Nixon Vs Presley
21 de diciembre de 1970
Richard Nixon y Elvis Presley compartían obsesiones políticas del mismo signo y estaban sumidos, por razones bien distintas, en un declive personal(...).
Nixon era el más habilidoso de los maquinadores, un animal político depredador e inmisericorde; Elvis, en cambio, carecía de los sentidos del tacto y la mesura, confiaba en cualquier individuo y se movía en la dirección que le marcaban sus propios impulsos. Era, en definitiva, simple y caprichoso.
Un día, Elvis, se encaprichó con tener en su solapa una chapa de agente federal de lucha antidroga. Aquel 21 de diciembre de 1970, Elvis se plantó en Washington.
"Que ha llegado el Rey", le dijeron por teléfono a Bud Krogh, consejero presidencial y asesor de Nixon. Krogh miró la agenda del día y dijo: "Pero si hoy no esperamos a ningún monarca...". "No, no. El Rey del Rock. Está aquí en la puerta", le aclararon.
Elvis redactó una carta en un ejercicio de expresión política que se mueve entre lo infantil, lo simple y lo bochornoso.

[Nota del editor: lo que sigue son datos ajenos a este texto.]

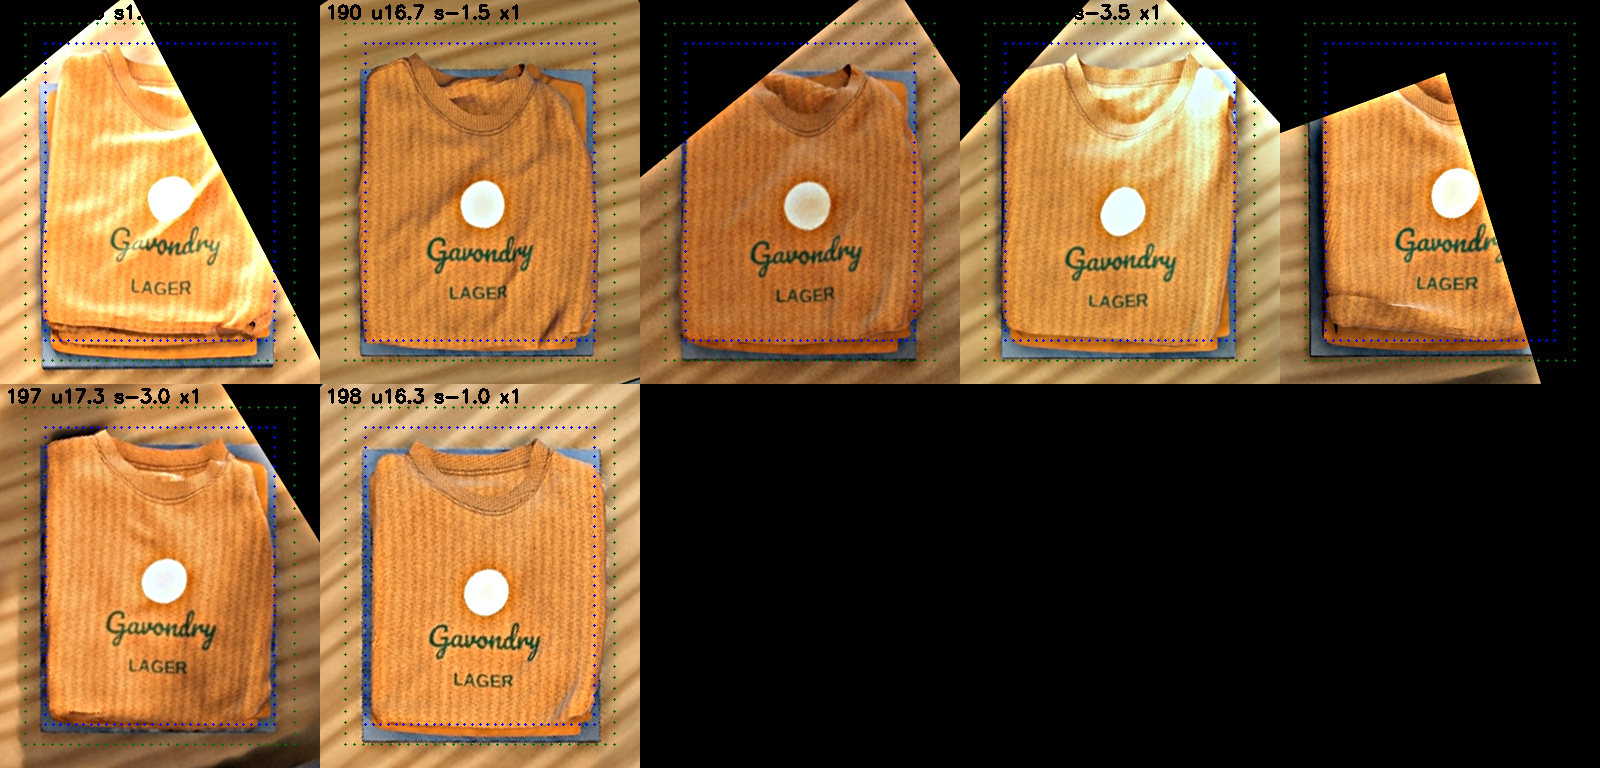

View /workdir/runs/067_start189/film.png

Redactada con la mejor de las intenciones y la peor de las formas, las cinco páginas estaban escritas a mano con renglones torcidos y tachaduras en papel con membrete de American Airlines. En la nota, que tenía la solemnidad de una tesis doctoral y el aspecto y la gramática de una chapuza de parvulario, Elvis Presley expone su admiración por Nixon y su preocupación por el creciente uso de las drogas entre los jóvenes, por el avance de la cultura hippy, la ideología izquierdista de los estudiantes demócratas, el comunismo y los movimientos de defensa de los derechos para los negros.
Entró con pantalones ajustados de terciopelo morado y el cinturón con su hebilla dorada, le entregó un regalo que expresaba su espíritu pacificador: una pistola Colt 45, con siete balas de plata que tenía en el cargador "colocado" por su adicción a las pastillas.
Los informes que conservan los Archivos Nacionales dicen que el artista habló de la mala influencia de los Beatles, que habían ganado tanto dinero en Estados Unidos para luego volverse a Inglaterra y criticar este país. Habló de cómo él podía influir en los jóvenes en contra de las drogas pero para eso, le dijo, necesitaba la chapa de Agente Federal. Nixon aceptó -no le quedaba más remedio- y le dieron una chapa improvisada dos horas después.